Lancet 1 Feb 2014 Vol 383
DUTCH PEERS (pg. 413): Strictly for Stent War enthusiasts and pharma-watchers only: “Third generation zotarolimus eluting and everolimus eluting stents in all comer patients requiring a percutaneous coronary intervention (DUTCH PEERS): a randomised, single blind, multicentre, non inferiority trial.” “Both stents were similarly efficacious and safe, and provided excellent clinical outcomes, especially in view of the large number of patients who presented with acute myocardial infarctions.” It’s beyond parody. Is this an academic paper or an advertisement? Do I need to tell you that his trial was sponsored by the makers of the two stents?

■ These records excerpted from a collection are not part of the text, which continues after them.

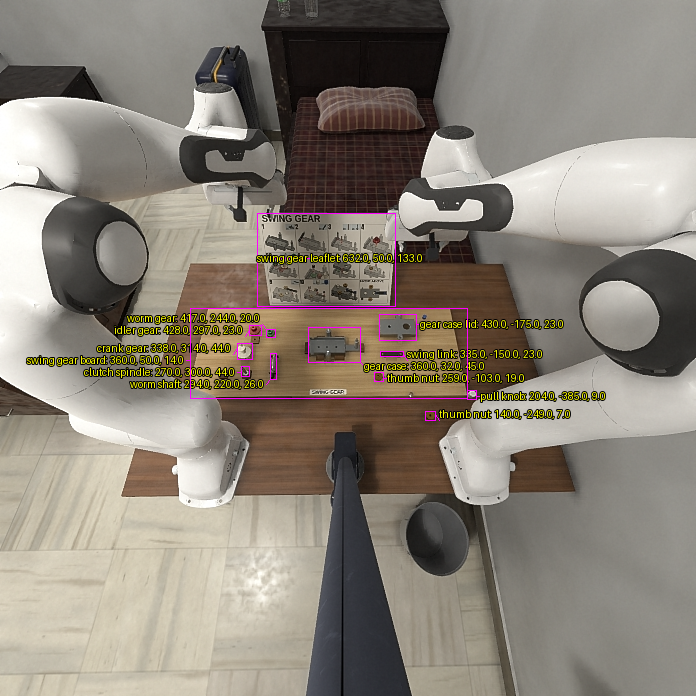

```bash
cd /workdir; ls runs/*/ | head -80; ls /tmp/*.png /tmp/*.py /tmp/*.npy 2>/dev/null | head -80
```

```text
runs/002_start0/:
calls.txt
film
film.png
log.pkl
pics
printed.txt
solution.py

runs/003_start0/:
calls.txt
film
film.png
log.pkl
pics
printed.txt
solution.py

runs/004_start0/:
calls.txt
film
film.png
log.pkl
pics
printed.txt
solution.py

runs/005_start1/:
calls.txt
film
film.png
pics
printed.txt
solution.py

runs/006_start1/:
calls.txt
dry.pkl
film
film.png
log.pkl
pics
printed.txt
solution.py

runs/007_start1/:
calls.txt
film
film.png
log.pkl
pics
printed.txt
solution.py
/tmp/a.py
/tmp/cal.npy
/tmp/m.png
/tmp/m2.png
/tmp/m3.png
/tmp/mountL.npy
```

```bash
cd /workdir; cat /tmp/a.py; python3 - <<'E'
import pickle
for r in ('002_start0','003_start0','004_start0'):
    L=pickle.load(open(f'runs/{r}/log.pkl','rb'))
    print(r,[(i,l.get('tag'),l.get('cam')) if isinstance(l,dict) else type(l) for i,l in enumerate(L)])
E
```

Association Between Change in Daily Ambulatory Activity and CV Events in People with Impaired Glucose Tolerance: Wanted: a pharma-sponsored trial that doesn’t push a pharmaceutical intervention. Found: an analysis of NAVIGATOR that dwells on the dose related benefits of daily activity in individuals at high cardiovascular risk. Thank you, Novartis. See, I can be nice to a drug company.
Acute MI: A Comparison of Short-Term Survival in National Outcome Registries in Sweden and the U.K.: “We used data from national registries on consecutive patients registered between 2004 and 2010 in all hospitals providing care for acute coronary syndrome in Sweden and the UK. The primary outcome was all cause mortality 30 days after admission.” I really wouldn’t have predicted the result of this comparison: 30-day mortality was 7•6% (95% CI 7•4—7•7) in Sweden and 10•5% (10•4—10•6) in the UK. One factor driving this may be the finding that “in Sweden, compared with the UK, there was earlier and more extensive uptake of primary percutaneous coronary intervention (59% vs 22%) and more frequent use of β blockers at discharge (89% vs 78%).” If a country with such a scattered population as Sweden can achieve such a good rate of primary PCI, what excuse do we have in the UK?